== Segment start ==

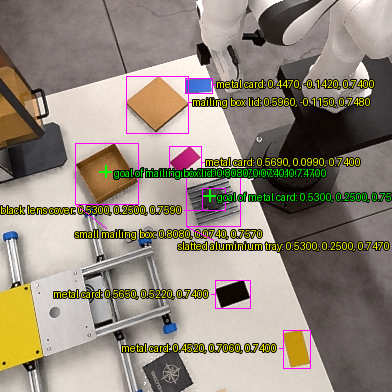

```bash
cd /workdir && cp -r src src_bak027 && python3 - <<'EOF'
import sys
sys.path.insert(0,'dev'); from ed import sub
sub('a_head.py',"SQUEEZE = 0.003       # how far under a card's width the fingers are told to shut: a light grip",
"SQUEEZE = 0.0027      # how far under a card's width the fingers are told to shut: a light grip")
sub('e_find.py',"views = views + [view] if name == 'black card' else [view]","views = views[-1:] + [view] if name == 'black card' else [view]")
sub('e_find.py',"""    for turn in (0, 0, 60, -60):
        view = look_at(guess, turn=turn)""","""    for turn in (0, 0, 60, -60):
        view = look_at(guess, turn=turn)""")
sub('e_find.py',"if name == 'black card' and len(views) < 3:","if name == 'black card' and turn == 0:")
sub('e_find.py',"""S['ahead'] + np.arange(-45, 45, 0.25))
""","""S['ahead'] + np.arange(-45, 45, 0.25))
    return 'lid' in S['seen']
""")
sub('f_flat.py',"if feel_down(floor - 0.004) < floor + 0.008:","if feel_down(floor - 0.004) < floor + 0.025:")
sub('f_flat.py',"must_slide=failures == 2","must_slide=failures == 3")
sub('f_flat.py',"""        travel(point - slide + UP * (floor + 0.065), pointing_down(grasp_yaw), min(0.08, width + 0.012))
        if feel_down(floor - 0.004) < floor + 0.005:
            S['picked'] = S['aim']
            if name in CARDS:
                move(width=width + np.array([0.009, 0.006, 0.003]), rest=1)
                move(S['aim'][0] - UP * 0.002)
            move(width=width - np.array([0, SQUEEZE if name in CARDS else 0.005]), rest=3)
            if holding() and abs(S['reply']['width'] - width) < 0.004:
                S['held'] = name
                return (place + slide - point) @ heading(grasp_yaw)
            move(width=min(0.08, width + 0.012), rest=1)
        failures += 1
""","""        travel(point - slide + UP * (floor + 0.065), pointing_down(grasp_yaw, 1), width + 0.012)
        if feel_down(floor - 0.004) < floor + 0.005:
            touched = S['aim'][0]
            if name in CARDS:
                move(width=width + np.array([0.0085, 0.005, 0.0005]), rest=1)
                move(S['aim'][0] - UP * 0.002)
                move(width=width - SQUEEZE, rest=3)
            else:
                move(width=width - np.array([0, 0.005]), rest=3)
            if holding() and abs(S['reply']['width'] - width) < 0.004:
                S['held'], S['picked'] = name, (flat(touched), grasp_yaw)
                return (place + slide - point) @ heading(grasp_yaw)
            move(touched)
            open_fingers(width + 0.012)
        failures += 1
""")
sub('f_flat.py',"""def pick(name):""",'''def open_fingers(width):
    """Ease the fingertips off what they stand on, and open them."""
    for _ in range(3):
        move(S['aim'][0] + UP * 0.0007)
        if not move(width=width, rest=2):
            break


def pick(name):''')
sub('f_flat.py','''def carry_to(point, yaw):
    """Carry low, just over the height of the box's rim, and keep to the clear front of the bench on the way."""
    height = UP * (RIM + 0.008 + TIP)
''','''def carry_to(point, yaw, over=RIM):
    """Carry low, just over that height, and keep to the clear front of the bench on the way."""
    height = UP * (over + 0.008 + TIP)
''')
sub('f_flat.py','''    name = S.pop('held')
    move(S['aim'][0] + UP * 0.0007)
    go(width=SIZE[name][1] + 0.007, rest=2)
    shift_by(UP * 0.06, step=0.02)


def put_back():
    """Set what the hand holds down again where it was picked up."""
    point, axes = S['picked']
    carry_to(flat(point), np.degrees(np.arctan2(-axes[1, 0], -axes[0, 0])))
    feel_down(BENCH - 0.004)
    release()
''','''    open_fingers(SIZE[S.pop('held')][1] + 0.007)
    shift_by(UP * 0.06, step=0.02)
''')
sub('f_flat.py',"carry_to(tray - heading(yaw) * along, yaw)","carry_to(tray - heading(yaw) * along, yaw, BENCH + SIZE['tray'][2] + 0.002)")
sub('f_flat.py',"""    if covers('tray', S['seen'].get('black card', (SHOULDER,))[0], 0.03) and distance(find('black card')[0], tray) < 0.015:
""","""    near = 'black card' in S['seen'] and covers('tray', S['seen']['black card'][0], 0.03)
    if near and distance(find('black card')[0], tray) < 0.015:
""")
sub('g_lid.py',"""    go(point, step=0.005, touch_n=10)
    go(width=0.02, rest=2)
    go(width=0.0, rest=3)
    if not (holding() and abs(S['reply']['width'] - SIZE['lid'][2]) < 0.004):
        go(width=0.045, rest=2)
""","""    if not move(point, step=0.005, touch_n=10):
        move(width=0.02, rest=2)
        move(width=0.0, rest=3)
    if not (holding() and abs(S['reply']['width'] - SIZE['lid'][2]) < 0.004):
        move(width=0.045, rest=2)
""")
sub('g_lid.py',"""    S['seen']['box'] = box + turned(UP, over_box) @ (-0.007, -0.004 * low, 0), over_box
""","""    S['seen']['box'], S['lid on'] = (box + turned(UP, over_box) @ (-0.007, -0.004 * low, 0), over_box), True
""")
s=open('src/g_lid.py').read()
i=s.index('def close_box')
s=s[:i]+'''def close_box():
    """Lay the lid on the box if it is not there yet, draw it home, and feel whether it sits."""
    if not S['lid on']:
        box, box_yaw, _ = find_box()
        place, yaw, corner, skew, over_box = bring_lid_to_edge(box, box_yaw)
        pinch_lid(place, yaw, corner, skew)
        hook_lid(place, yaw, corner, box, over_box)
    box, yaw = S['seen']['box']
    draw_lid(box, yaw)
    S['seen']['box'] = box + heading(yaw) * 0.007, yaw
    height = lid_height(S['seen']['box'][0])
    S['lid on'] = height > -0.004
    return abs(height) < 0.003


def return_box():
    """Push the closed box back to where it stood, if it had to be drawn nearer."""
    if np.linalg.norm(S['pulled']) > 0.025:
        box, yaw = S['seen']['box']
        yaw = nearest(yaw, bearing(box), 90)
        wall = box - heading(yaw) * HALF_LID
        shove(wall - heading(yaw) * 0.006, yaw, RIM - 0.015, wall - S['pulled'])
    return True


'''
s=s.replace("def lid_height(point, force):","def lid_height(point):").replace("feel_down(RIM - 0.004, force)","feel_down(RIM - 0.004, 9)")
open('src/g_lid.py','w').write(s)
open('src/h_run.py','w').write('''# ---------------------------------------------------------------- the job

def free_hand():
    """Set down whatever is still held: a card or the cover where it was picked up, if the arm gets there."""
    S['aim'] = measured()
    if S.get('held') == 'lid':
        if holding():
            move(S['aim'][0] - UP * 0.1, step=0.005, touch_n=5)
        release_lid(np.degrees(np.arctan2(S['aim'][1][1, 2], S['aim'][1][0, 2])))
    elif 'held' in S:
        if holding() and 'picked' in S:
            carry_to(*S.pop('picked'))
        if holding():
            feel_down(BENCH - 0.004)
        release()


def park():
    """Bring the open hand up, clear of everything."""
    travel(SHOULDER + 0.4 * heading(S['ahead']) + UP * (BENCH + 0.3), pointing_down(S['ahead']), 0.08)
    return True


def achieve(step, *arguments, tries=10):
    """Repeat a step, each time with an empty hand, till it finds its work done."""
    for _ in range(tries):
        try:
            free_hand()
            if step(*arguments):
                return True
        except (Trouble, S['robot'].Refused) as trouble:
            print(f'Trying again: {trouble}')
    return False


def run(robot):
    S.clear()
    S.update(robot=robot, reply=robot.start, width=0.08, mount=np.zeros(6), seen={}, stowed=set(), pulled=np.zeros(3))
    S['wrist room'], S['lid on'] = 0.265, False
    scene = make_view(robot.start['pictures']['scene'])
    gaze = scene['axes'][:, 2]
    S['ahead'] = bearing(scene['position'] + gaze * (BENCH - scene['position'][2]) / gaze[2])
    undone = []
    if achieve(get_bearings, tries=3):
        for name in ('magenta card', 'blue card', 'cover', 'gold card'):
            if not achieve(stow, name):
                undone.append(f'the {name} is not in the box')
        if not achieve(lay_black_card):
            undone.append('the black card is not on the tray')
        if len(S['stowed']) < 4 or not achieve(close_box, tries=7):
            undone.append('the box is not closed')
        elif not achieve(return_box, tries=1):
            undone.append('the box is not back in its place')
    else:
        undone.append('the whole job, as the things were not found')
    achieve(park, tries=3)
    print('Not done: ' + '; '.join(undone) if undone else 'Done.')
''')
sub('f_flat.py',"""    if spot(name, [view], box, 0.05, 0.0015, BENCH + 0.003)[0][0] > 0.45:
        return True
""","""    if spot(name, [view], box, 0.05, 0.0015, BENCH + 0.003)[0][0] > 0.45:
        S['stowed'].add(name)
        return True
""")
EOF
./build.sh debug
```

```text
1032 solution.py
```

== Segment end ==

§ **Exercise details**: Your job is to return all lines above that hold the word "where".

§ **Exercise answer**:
    """Set what the hand holds down again where it was picked up."""
    """Push the closed box back to where it stood, if it had to be drawn nearer."""
    """Set down whatever is still held: a card or the cover where it was picked up, if the arm gets there."""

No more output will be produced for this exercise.